How much can people with ME stand?

by Sasha Nimmo

Australian researchers have literally measured how long people with Myalgic Encephalomyelitis can stand up. The study shows the length of time patients can stand up may be a useful measure of ME severity, and easy to do in clinical environments. The study also confirmed an earlier finding that Activin B is a potential biomarker for ME.

Scientists looked the weighted standing time (WST) as a measure of illness severity, by assessing orthostatic intolerance.  Orthostatic intolerance is where symptoms are made worse by upright posture and improve when lying down, including symptoms such as low blood pressure and increased heart rate.
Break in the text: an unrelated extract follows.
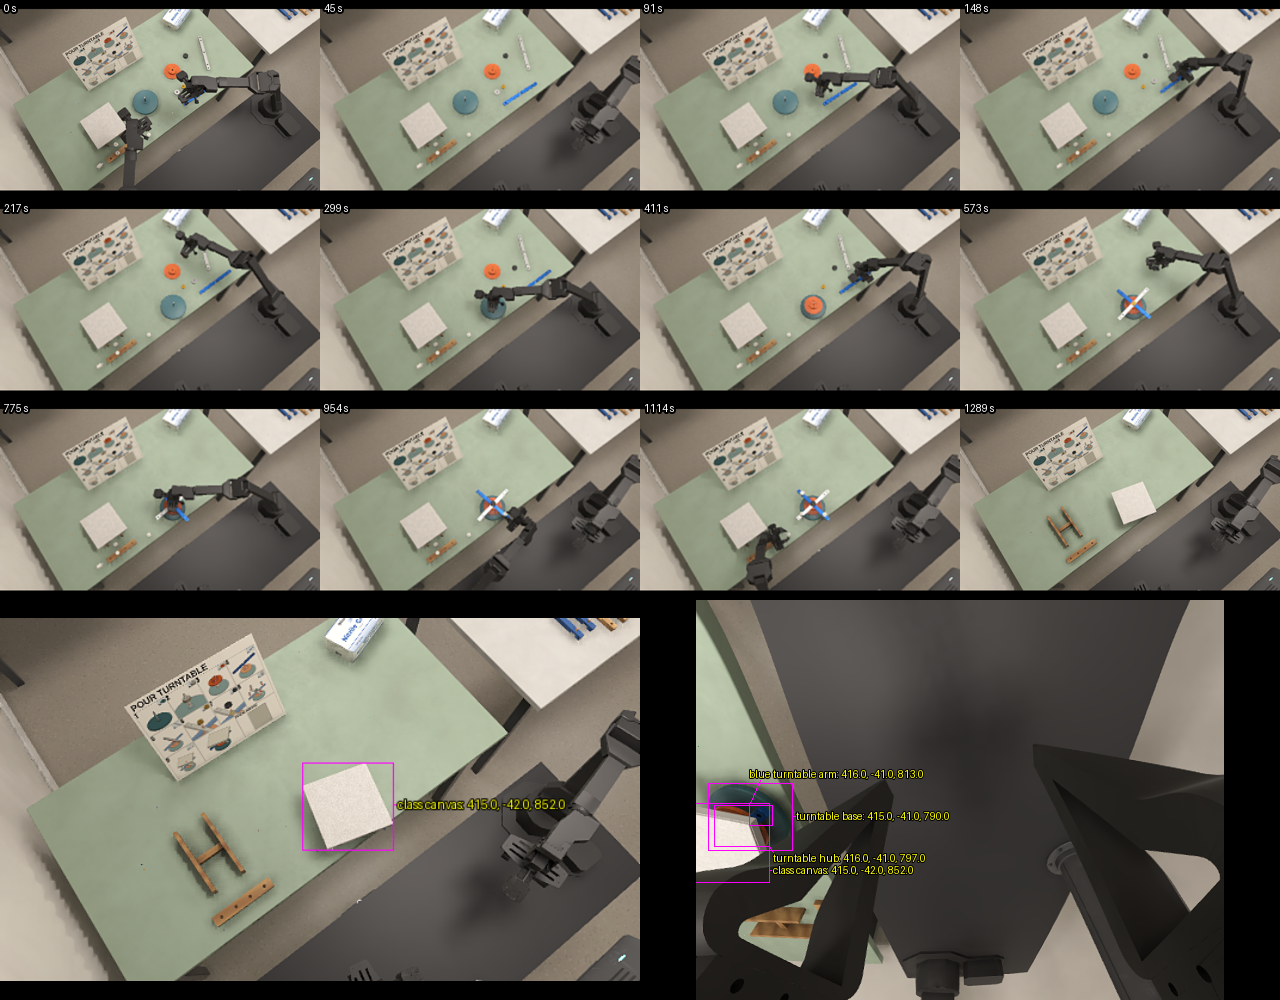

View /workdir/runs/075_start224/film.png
Victoria’s CFS Discovery Clinic recruited 45 people with ME and 17 healthy controls between 2011 and 2013.  The Canadian Consensus Criteria was used, as the authors said “this study commenced just prior to the publication of the International Criteria; therefore, it continued with diagnosis by the Canadian Criteria for the project duration”. One of the authors of the paper, Dr Don Lewis, is an author of the Canadian and International Consensus Criteria.

‘Weighting of orthostatic intolerance time measurements with standing difficulty score stratifies ME/CFS symptom severity and analyte detection‘ was published in the Journal of Translational Medicine, April 2018.

Standing test method
The standing test is 20‐min standing task. Heart rate and pulse pressure were recorded at baseline, at 2‐min intervals poststanding, at the end of the task and following a recovery period. Average heart rate and pulse pressure variability were calculated from this data. Age, gender, length of illness and self‐reported fatigue scores were also recorded. POTS patients were diagnosed by an orthostatic increase in heart rate >30 beats per min, concomitant symptoms of orthostatic intolerance and no orthostatic hypotension. Differences in autonomic functioning between POTS and CFS patients were compared using independent samples t‐tests, whilst logistic and linear regressions were performed to examine the contribution of autonomic functioning to task completion and perceived fatigue, respectively.
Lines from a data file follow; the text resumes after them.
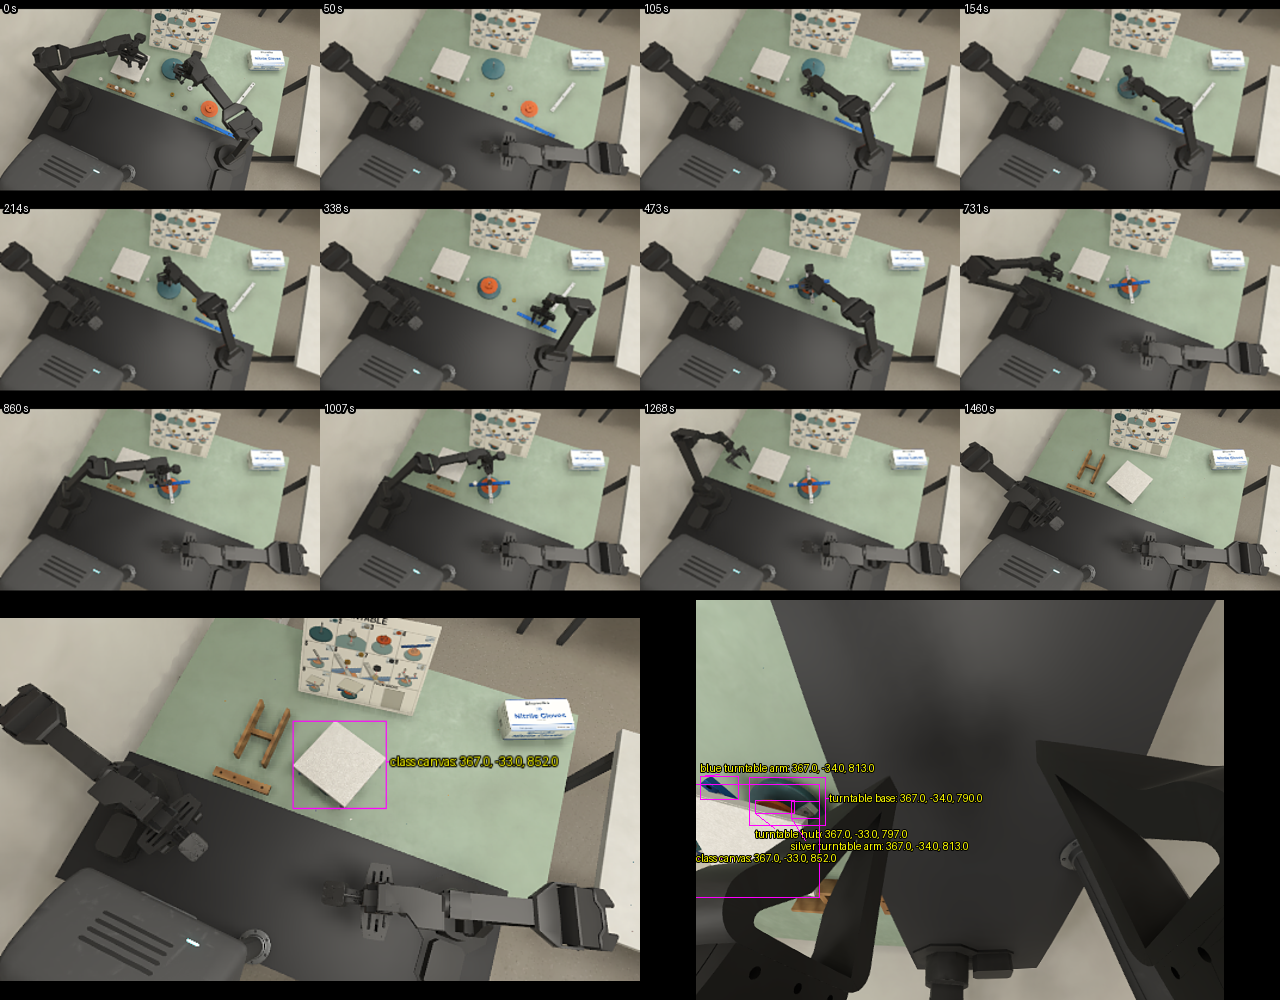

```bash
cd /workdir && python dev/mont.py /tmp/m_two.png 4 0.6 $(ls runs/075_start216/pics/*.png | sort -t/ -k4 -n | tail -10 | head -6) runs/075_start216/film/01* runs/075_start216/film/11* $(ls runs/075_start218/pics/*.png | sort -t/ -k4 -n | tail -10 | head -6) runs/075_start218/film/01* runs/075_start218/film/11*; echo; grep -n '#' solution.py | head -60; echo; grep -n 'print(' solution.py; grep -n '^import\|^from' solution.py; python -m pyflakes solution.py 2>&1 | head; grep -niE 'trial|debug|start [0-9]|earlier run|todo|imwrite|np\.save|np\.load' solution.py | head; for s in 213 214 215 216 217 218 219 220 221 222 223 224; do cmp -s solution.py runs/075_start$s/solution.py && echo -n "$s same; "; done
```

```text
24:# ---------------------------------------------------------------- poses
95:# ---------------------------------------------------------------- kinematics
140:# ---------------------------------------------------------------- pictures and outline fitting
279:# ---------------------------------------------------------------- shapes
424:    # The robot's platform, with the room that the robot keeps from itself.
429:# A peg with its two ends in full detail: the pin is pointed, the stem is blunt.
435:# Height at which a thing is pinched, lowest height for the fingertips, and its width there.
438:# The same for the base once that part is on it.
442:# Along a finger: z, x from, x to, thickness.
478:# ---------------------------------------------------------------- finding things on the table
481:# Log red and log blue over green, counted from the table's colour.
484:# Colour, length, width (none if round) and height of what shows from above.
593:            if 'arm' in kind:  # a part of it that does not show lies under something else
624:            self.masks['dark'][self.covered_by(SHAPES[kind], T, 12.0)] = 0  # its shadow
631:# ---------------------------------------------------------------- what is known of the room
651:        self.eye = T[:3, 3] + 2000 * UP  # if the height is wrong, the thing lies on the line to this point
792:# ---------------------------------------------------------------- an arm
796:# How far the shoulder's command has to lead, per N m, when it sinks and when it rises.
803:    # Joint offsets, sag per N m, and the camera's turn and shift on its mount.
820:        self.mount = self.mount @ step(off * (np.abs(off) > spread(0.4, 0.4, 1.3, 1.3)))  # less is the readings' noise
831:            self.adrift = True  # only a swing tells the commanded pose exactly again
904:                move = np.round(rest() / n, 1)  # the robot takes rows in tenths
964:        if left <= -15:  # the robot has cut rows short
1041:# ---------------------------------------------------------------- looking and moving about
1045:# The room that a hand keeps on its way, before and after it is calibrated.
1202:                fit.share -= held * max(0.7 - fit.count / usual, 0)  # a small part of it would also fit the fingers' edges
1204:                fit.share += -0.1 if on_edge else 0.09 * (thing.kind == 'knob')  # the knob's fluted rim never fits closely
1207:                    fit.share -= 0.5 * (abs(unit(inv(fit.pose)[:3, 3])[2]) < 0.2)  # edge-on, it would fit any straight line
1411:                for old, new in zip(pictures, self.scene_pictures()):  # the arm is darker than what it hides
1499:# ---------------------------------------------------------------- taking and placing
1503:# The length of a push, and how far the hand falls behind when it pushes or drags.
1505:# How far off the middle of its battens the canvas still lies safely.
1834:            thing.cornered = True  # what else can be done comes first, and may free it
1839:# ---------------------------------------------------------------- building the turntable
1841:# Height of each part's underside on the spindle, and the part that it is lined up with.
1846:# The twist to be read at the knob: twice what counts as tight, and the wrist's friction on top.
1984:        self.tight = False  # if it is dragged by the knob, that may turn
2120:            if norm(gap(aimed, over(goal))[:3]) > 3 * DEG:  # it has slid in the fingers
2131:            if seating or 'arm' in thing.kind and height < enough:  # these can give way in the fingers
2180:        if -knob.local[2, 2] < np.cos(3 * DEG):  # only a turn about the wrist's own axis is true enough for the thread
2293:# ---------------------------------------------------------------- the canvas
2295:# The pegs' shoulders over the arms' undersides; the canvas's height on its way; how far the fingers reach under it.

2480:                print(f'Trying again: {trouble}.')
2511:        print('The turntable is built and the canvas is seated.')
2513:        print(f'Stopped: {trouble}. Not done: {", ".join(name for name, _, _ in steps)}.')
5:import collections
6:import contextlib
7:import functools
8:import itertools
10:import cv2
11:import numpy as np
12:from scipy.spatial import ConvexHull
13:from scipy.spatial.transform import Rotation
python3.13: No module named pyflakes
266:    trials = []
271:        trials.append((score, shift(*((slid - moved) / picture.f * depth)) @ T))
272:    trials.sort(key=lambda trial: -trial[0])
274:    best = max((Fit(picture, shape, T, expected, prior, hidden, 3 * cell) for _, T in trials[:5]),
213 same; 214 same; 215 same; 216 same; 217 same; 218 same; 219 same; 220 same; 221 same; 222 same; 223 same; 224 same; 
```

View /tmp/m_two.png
“Since the distribution of standing time has not been widely explored, there is value in investigating the distribution of the unweighted standing time in the first instance. Furthermore, it is not yet known whether weighting the standing time could improve the properties of the unweighted standing time, in particular the ability of the standing test to delineate between levels of ME/CFS severity in patients. This study addresses these questions.”
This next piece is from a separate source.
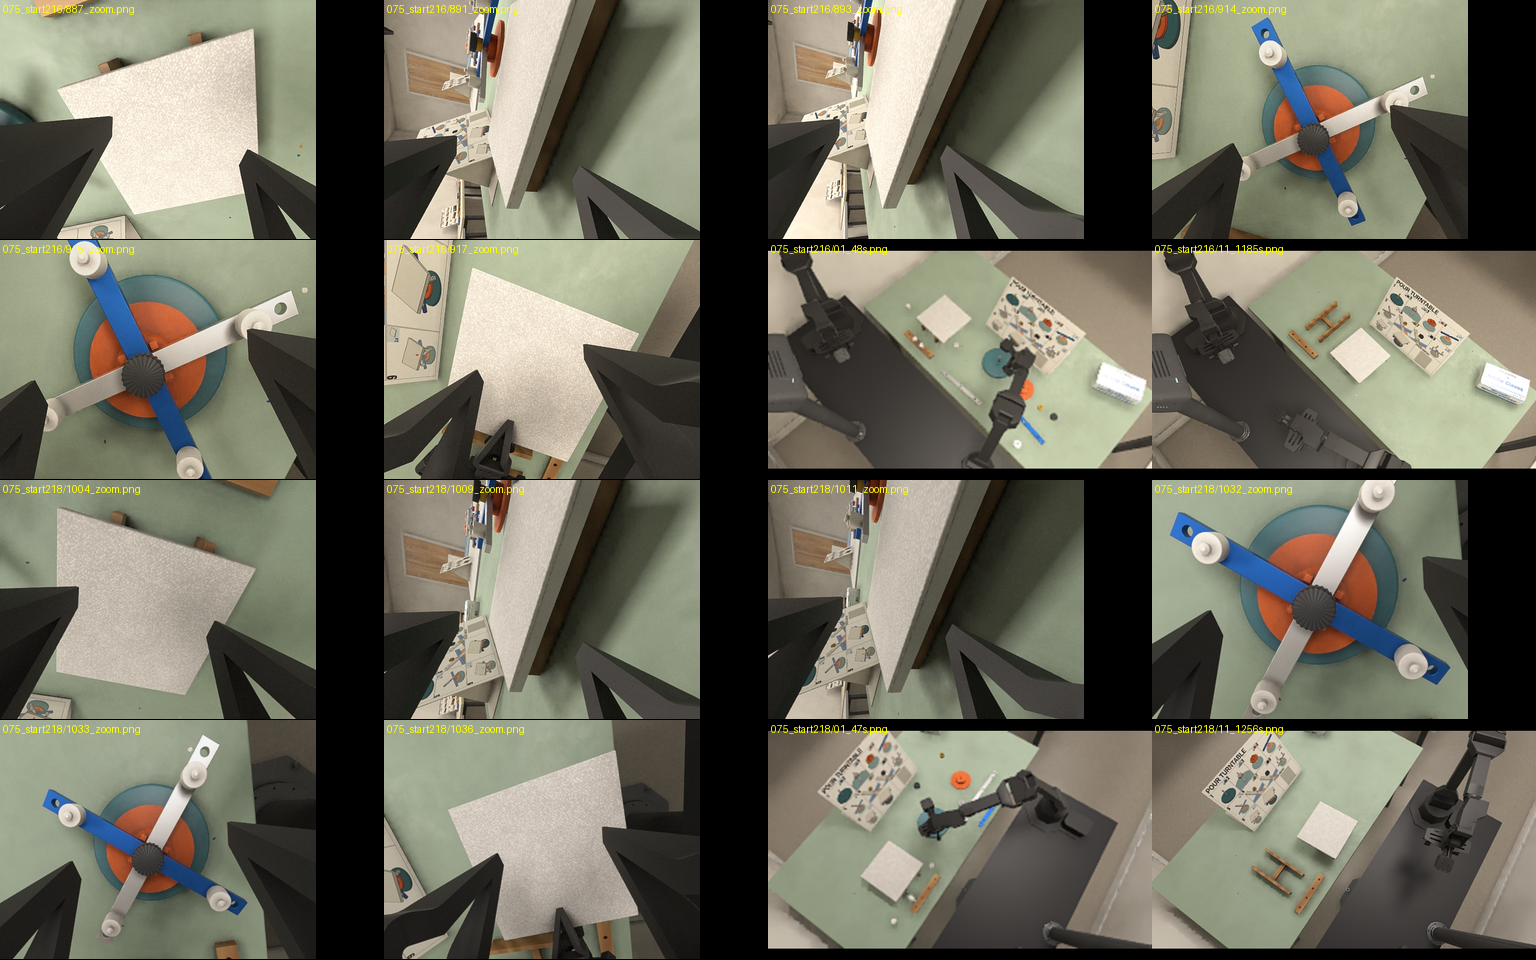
The standing test included a subjective score of standing difficulty, assessing symptoms including pre-syncope (light-headedness and feeling faint) and pain.

The study grouped patients into three levels of severity:

Potential biomarker
Lead author, Dr Alice Richardson from the Australian National University looked at pathology and cytokine markers including activins A and B, which are cytokines linked to inflammation. This follows work done by other the authors, which found Activin B is a potential biomarker for ME.  The lead author of the earlier study was Associate Professor Brett Lidbury, ANU.

“On direct comparison of ME/CFS to study controls, only serum activin B was significantly elevated, with no significant variation observed for a broad range of serum and urine markers, or other serum cytokines.”

Authors noted the study is limited by the sample size; small number of healthy controls and that the standing test can only be run once per patient because of the taxing nature of test but said ‘unpublished analysis from a separate cohort of healthy controls is incomplete at present, but thus far confirms the results in this paper’.

Funding for the work came from the Alison Hunter Memorial Foundation.